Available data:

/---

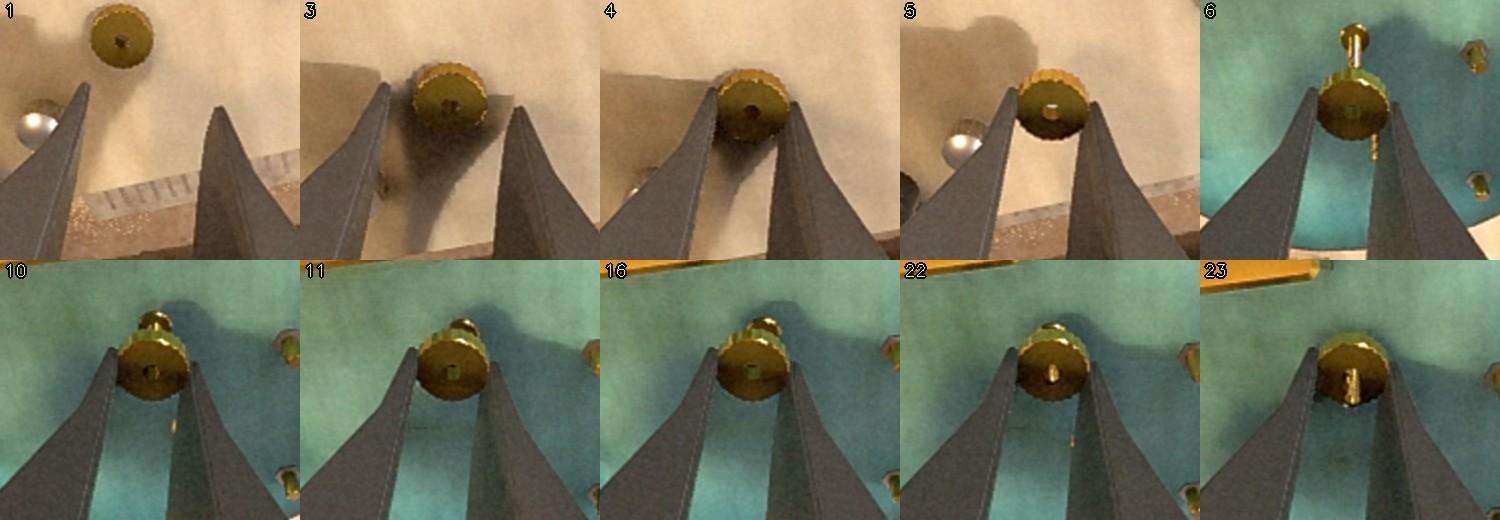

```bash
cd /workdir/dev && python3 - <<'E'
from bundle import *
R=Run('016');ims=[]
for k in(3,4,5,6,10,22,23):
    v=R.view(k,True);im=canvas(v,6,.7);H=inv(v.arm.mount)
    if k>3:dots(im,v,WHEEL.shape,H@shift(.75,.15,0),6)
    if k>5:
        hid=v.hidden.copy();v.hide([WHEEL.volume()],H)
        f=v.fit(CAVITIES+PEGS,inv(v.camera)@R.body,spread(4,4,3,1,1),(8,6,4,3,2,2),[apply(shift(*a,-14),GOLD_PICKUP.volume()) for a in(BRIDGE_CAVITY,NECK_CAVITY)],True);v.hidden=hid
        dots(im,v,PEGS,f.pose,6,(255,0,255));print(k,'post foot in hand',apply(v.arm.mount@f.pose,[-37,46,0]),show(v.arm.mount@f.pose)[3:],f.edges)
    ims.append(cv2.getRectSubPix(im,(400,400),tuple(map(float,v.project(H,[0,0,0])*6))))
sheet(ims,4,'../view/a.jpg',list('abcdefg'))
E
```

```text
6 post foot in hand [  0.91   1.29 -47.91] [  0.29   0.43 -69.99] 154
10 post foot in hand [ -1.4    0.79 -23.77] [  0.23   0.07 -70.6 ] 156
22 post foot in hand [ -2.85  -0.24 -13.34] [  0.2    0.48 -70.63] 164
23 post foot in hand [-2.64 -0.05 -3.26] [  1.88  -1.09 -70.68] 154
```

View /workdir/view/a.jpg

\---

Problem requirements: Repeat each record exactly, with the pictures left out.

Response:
```bash
cd /workdir/dev && python3 - <<'E'
from bundle import *
R=Run('016');ims=[]
for k in(3,4,5,6,10,22,23):
    v=R.view(k,True);im=canvas(v,6,.7);H=inv(v.arm.mount)
    if k>3:dots(im,v,WHEEL.shape,H@shift(.75,.15,0),6)
    if k>5:
        hid=v.hidden.copy();v.hide([WHEEL.volume()],H)
        f=v.fit(CAVITIES+PEGS,inv(v.camera)@R.body,spread(4,4,3,1,1),(8,6,4,3,2,2),[apply(shift(*a,-14),GOLD_PICKUP.volume()) for a in(BRIDGE_CAVITY,NECK_CAVITY)],True);v.hidden=hid
        dots(im,v,PEGS,f.pose,6,(255,0,255));print(k,'post foot in hand',apply(v.arm.mount@f.pose,[-37,46,0]),show(v.arm.mount@f.pose)[3:],f.edges)
    ims.append(cv2.getRectSubPix(im,(400,400),tuple(map(float,v.project(H,[0,0,0])*6))))
sheet(ims,4,'../view/a.jpg',list('abcdefg'))
E
```

```text
6 post foot in hand [  0.91   1.29 -47.91] [  0.29   0.43 -69.99] 154
10 post foot in hand [ -1.4    0.79 -23.77] [  0.23   0.07 -70.6 ] 156
22 post foot in hand [ -2.85  -0.24 -13.34] [  0.2    0.48 -70.63] 164
23 post foot in hand [-2.64 -0.05 -3.26] [  1.88  -1.09 -70.68] 154
```

View /workdir/view/a.jpg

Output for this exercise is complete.